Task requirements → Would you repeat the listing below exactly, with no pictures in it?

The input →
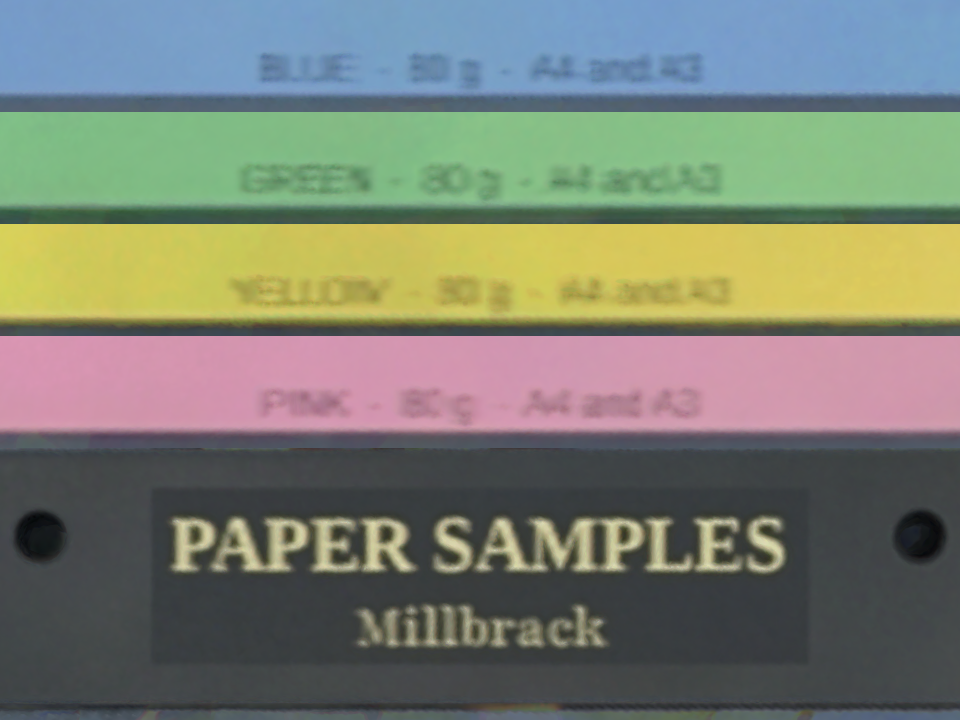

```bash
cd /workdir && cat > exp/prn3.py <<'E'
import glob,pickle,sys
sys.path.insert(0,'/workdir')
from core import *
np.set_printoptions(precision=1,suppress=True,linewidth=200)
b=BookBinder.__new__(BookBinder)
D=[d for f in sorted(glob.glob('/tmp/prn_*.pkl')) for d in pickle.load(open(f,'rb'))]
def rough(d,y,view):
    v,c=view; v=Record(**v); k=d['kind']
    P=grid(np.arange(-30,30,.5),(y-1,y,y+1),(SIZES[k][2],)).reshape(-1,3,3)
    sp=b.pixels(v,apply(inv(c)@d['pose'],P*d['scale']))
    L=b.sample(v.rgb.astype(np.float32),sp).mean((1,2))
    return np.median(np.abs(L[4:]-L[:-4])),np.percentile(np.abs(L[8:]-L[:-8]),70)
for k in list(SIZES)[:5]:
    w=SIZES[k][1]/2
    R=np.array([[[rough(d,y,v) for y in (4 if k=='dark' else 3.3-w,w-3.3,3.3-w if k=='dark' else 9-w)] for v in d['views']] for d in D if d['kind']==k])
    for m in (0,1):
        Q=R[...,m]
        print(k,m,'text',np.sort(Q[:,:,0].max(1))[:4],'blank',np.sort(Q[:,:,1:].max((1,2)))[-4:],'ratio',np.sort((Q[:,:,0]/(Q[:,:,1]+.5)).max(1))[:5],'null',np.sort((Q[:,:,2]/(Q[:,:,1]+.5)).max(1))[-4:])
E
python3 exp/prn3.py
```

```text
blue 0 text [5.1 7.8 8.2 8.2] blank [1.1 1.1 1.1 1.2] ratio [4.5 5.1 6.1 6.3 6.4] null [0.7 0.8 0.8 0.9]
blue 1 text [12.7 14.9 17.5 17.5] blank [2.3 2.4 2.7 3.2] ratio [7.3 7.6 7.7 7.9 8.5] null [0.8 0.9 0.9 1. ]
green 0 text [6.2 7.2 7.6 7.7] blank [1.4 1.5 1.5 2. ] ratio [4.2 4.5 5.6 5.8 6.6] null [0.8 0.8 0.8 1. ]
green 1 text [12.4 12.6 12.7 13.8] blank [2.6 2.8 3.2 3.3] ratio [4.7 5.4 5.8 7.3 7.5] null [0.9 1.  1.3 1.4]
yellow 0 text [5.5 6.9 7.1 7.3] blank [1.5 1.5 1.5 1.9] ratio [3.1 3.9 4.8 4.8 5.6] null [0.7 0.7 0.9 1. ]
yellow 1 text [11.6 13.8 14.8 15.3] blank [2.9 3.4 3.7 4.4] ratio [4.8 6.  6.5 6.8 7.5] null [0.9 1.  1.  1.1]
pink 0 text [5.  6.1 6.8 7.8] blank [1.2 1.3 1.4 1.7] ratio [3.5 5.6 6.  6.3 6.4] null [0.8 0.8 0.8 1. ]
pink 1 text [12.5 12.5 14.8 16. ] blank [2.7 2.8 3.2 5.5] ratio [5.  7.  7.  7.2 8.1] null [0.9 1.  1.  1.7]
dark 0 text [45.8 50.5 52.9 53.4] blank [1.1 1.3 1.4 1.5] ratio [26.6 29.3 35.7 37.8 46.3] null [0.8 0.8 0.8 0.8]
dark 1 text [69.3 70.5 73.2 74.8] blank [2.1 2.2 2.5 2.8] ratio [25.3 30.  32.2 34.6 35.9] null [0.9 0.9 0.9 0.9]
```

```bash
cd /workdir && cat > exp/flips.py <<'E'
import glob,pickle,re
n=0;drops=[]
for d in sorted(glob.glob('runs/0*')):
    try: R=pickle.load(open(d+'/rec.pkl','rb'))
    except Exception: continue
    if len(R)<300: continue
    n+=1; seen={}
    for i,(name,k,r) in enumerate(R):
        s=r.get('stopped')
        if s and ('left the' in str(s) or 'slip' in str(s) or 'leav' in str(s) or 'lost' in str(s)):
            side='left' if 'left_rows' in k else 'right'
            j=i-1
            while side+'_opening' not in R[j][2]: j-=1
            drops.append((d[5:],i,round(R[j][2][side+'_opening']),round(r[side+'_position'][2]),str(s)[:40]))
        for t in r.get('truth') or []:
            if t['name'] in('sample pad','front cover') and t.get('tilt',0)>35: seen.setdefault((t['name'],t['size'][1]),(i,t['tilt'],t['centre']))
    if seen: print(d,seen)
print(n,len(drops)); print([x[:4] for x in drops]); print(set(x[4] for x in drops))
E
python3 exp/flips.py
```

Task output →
```bash
cd /workdir && cat > exp/prn3.py <<'E'
import glob,pickle,sys
sys.path.insert(0,'/workdir')
from core import *
np.set_printoptions(precision=1,suppress=True,linewidth=200)
b=BookBinder.__new__(BookBinder)
D=[d for f in sorted(glob.glob('/tmp/prn_*.pkl')) for d in pickle.load(open(f,'rb'))]
def rough(d,y,view):
    v,c=view; v=Record(**v); k=d['kind']
    P=grid(np.arange(-30,30,.5),(y-1,y,y+1),(SIZES[k][2],)).reshape(-1,3,3)
    sp=b.pixels(v,apply(inv(c)@d['pose'],P*d['scale']))
    L=b.sample(v.rgb.astype(np.float32),sp).mean((1,2))
    return np.median(np.abs(L[4:]-L[:-4])),np.percentile(np.abs(L[8:]-L[:-8]),70)
for k in list(SIZES)[:5]:
    w=SIZES[k][1]/2
    R=np.array([[[rough(d,y,v) for y in (4 if k=='dark' else 3.3-w,w-3.3,3.3-w if k=='dark' else 9-w)] for v in d['views']] for d in D if d['kind']==k])
    for m in (0,1):
        Q=R[...,m]
        print(k,m,'text',np.sort(Q[:,:,0].max(1))[:4],'blank',np.sort(Q[:,:,1:].max((1,2)))[-4:],'ratio',np.sort((Q[:,:,0]/(Q[:,:,1]+.5)).max(1))[:5],'null',np.sort((Q[:,:,2]/(Q[:,:,1]+.5)).max(1))[-4:])
E
python3 exp/prn3.py
```

```text
blue 0 text [5.1 7.8 8.2 8.2] blank [1.1 1.1 1.1 1.2] ratio [4.5 5.1 6.1 6.3 6.4] null [0.7 0.8 0.8 0.9]
blue 1 text [12.7 14.9 17.5 17.5] blank [2.3 2.4 2.7 3.2] ratio [7.3 7.6 7.7 7.9 8.5] null [0.8 0.9 0.9 1. ]
green 0 text [6.2 7.2 7.6 7.7] blank [1.4 1.5 1.5 2. ] ratio [4.2 4.5 5.6 5.8 6.6] null [0.8 0.8 0.8 1. ]
green 1 text [12.4 12.6 12.7 13.8] blank [2.6 2.8 3.2 3.3] ratio [4.7 5.4 5.8 7.3 7.5] null [0.9 1.  1.3 1.4]
yellow 0 text [5.5 6.9 7.1 7.3] blank [1.5 1.5 1.5 1.9] ratio [3.1 3.9 4.8 4.8 5.6] null [0.7 0.7 0.9 1. ]
yellow 1 text [11.6 13.8 14.8 15.3] blank [2.9 3.4 3.7 4.4] ratio [4.8 6.  6.5 6.8 7.5] null [0.9 1.  1.  1.1]
pink 0 text [5.  6.1 6.8 7.8] blank [1.2 1.3 1.4 1.7] ratio [3.5 5.6 6.  6.3 6.4] null [0.8 0.8 0.8 1. ]
pink 1 text [12.5 12.5 14.8 16. ] blank [2.7 2.8 3.2 5.5] ratio [5.  7.  7.  7.2 8.1] null [0.9 1.  1.  1.7]
dark 0 text [45.8 50.5 52.9 53.4] blank [1.1 1.3 1.4 1.5] ratio [26.6 29.3 35.7 37.8 46.3] null [0.8 0.8 0.8 0.8]
dark 1 text [69.3 70.5 73.2 74.8] blank [2.1 2.2 2.5 2.8] ratio [25.3 30.  32.2 34.6 35.9] null [0.9 0.9 0.9 0.9]
```

```bash
cd /workdir && cat > exp/flips.py <<'E'
import glob,pickle,re
n=0;drops=[]
for d in sorted(glob.glob('runs/0*')):
    try: R=pickle.load(open(d+'/rec.pkl','rb'))
    except Exception: continue
    if len(R)<300: continue
    n+=1; seen={}
    for i,(name,k,r) in enumerate(R):
        s=r.get('stopped')
        if s and ('left the' in str(s) or 'slip' in str(s) or 'leav' in str(s) or 'lost' in str(s)):
            side='left' if 'left_rows' in k else 'right'
            j=i-1
            while side+'_opening' not in R[j][2]: j-=1
            drops.append((d[5:],i,round(R[j][2][side+'_opening']),round(r[side+'_position'][2]),str(s)[:40]))
        for t in r.get('truth') or []:
            if t['name'] in('sample pad','front cover') and t.get('tilt',0)>35: seen.setdefault((t['name'],t['size'][1]),(i,t['tilt'],t['centre']))
    if seen: print(d,seen)
print(n,len(drops)); print([x[:4] for x in drops]); print(set(x[4] for x in drops))
E
python3 exp/flips.py
```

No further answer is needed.